Executive Director
In a post-industrial landscape, it is important to restore natural environments to healthy condition and encourage public visitation. The Conemaugh Valley Conservancy (CVC) has been promoting habitat restoration and outdoor recreation since 1994. Construction and maintenance of hiking and cycling trails provides the public with attractive opportunities to enjoy our rejuvenated environment. In addition, CVC organizes an annual triathlon as well as a four-day canoe and kayak river sojourn on the Conemaugh River, through magnificent gorges.
In 2022, I joined CVC as Executive Director to continue good work across a broad landscape. The Conemaugh watershed includes 1,887 square miles across five counties. The basin stretches about 150 river miles from headwaters east and south of Johnstown, PA, then down-river through Blairsville and Saltsburg to where the Kiskiminetas river joins the Allegheny. The river winds through the landmark 1,650-foot deep Conemaugh Gorge.
The legacy of intense development of coal mines and steel mills left this region deeply scarred and polluted. Dedicated and wise mitigation efforts by several organizations have revitalized once-dead rivers to become healthy assets. Volunteers under CVC guidance monitor more than 250 sites where abandoned mine discharge threatens a watercourse.
See the excellent documentary, A River Reborn, created by Foundations for Pennsylvania Watersheds to learn the story of one of the great successes of environmental rehabilitation.
For more information about CVC, visit our website.
I began my career as a behavioral ecologist and sociobiologist. My early work included reproductive behavior, kin recognition, and nest construction in wasps (and one bee paper), with nest construction and architecture becoming a major avenue of research. With my students at Ohio State, I published also on spider webs, photic behavior in fireflies, case construction and evolution of feeding behavior in small moths, and swarming in locusts. Upon arriving at Carnegie Museum, I began to publish on forest community ecology. Throughout this time, I developed a strong and separate thread of phylogenetic research.

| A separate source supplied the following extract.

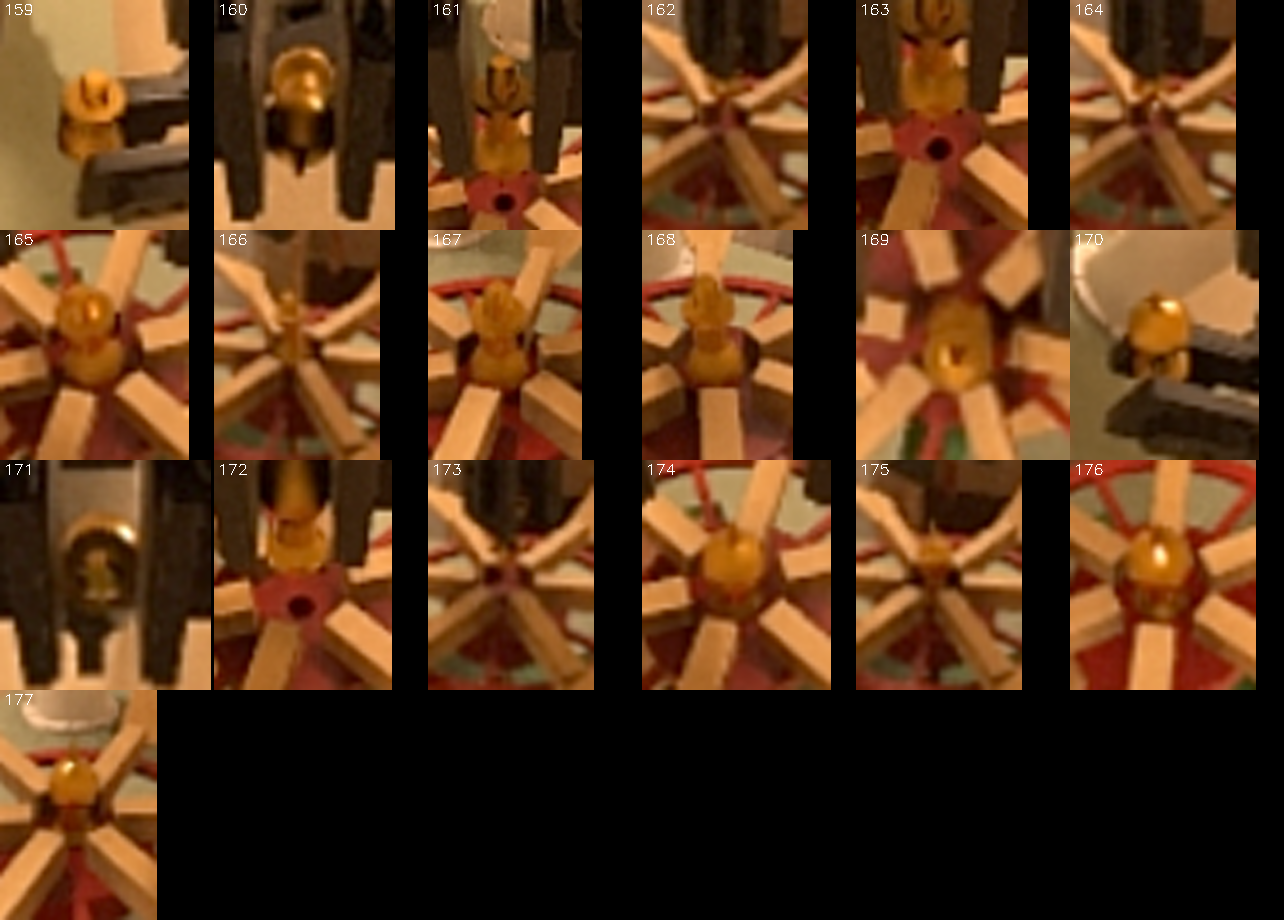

My studies of the evolution of nest design in social wasps required an understanding of taxonomy and systematics (formal nomenclature and grouping of species) and phylogenetic perspectives (the distribution and transformation of biological characters across species, genera, and higher groups.) I was one of a few leaders who formalized the use of behavioral or ecological characters in computerized phylogenetic analyses. My lab published widely on wasps, ants, beetles, moths, locusts, damselflies, and spiders, including ecological studies. We also published some influential methodological and commentary papers regarding phylogenetic methods.